- Born: October 12, 1970; 55 years ago Cherkasy, Ukraine
- Education: International Institute of Management; National Technical University of Ukraine's "Igor Sikorsky Kyiv Polytechnic Institute"; Cherkasy State Technological University;
- Occupations: Public figure; Businessman;
- Known for: co-owner of Meest China
- Spouse: Victoria Lysenko

= Vyacheslav Lysenko =

Vyacheslav Viktorovich Lysenko (born October 12, 1970, in Cherkasy, Ukraine) is a Ukrainian businessman, public figure, co-owner of Meest China, and an expert on Ukrainian-Chinese relations. He was the USSR champion of the open water swimming competition in 1989.

== Early life and education ==
Vyacheslav was born on October 12, 1970, in Cherkasy. He was a professional swimmer; in 1989, Vyacheslav Lysenko became the USSR champion of the open water multisport swimming competition. From 1989 to 1992, he worked as a swimming coach.

In 1990, Lysenko graduated from the Sevastopol Higher Naval Institute of Nakhimov; in 1992, he graduated from the Cherkasy State Technological University's, International Institute of Management, and, the National Technical University of Ukraine's "Igor Sikorsky Kyiv Polytechnic Institute".

== Career as entrepreneur ==
In the 1990s, Vyacheslav Lysenko did everything that could make money. In 2000, he ended up in Kyiv, as his partners in his native Cherkasy cheated him to zero.

In the early 2000s, he became CEO of an enterprise for the wholesale of building materials. A year later, he became a shareholder in this business.

In 2004 he founded the company "Ukr-China Communication". Prior to the full-scale Russian invasion of Ukraine, he served as its honorary president. The company mediated between Ukrainian and Chinese businesses, helping Ukrainian entrepreneurs to enter the Chinese market. Simultaneously, in 2018, he created the "SLAVINVEST" project to help young entrepreneurs launch complex business processes and crisis management programs.

The largest Ukrainian logistics company "Ukr-China Communication" was established by Vyacheslav Lysenko in 2005 and developed as a bridge connecting businessmen of Ukraine and China.

Since 2011, Vyacheslav Lysenko was a co-founder of the largest business clubs in Ukraine: CEO Club, Young Business Club, Club 100.

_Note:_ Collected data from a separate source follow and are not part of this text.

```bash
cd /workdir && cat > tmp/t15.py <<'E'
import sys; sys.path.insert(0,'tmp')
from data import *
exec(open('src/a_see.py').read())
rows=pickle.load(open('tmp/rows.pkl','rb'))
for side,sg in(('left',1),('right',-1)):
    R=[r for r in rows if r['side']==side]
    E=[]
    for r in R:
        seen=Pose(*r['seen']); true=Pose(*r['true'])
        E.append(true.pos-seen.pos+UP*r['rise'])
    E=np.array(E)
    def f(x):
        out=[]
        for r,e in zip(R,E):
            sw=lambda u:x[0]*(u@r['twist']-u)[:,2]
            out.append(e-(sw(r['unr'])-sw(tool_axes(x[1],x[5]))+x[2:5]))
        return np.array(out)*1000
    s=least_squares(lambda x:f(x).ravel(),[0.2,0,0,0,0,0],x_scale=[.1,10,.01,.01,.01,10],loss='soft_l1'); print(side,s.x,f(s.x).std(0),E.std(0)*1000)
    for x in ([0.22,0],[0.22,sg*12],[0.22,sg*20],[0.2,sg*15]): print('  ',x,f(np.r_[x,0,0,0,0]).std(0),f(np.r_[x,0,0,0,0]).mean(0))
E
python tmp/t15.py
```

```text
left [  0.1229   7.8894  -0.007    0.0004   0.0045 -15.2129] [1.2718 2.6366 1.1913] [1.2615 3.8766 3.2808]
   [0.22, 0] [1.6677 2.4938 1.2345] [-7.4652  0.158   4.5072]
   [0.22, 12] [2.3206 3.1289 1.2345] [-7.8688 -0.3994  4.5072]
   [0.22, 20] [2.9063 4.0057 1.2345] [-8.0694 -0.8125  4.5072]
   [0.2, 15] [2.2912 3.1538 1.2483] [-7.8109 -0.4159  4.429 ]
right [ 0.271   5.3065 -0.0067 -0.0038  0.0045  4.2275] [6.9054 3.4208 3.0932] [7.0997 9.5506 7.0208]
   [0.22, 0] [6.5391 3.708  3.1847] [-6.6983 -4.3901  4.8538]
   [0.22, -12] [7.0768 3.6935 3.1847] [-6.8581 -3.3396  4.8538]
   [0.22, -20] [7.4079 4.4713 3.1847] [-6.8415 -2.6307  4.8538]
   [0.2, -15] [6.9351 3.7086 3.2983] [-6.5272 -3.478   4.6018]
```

In 2017, he founded the company Meest China and Ukr-China Logistics, which, as of 2020, occupies the leading position in the market for the delivery of goods from China to Ukraine. Currently, Meest China is a separate company that is part of Meest Group companies' general system. The company has its own representative office in key industrial regions of the PRC (Beijing and Guangzhou) with full-time Kyiv employees. According to experts, 75–90% of cargo connected with the Ukraine-China route pass through Vyacheslav Lysenko's company.

Besides, in 2017, Vyacheslav founded the "Young Business Club", the largest Ukrainian business club for young people. He also became a member of the supervisory board of "CEO Club Ukraine", which unites top officials of companies in various fields with a minimum turnover of $15 million, and from different business areas, views, gender and age.

== Social activity ==
In 2005, Vyacheslav Lysenko founded The "Ukr-China Communication" magazine. The "Ukr-China Communication" journal was the first and sole professional business publication on mutual relations between Ukraine and China. Journal was published until 2013.

In 2008, he was a member of the Board of the Ukrainian Association of Sinologists.

In 2017, he founded the Young Business Club for young entrepreneurs.

In 2018, Vyacheslav Lysenko also criticized the Ministry of Finance's initiative to introduce a norm on reducing the tax-free limit for parcels from 150 euros to 22 euros. He claimed that such a rule could negatively affect online commerce, government revenue and customers.

Being a co-investor in the "BUSINESS 100" club, he and other club participants supported the Anti-Kolomoisky law.

During the COVID-19 pandemic, together with other businessmen, he took part in creating the "Dyshi" ("Breath") charity foundation. Companies whose leaders are part of the CEO club founded by Vyacheslav Lysenko and other entrepreneurs allocated ₴155 million to fight COVID-19.

In May 2020, Lysenko took part in the international conference PALE-2020 ("POST-APOCALYPTIC LIFE ERA CONFERENCE"). While attending, he spoke as a business representative and shared his thesis on integrating science into business.

Today Vyacheslav Lysenko is an active participant in conferences dedicated to business development and Ukraine-China relations. He actively spreads his views on the prospects for mutual growth with China, and various finances sporting events and federations.

Today, Vyacheslav Lysenko is actively promoting Chinese traditions and the Chinese approach to doing business in Ukraine.

== Family ==
Vyacheslav is married and has two children. His wife Victoria Lysenko is the founder and director of the Victoria Museum.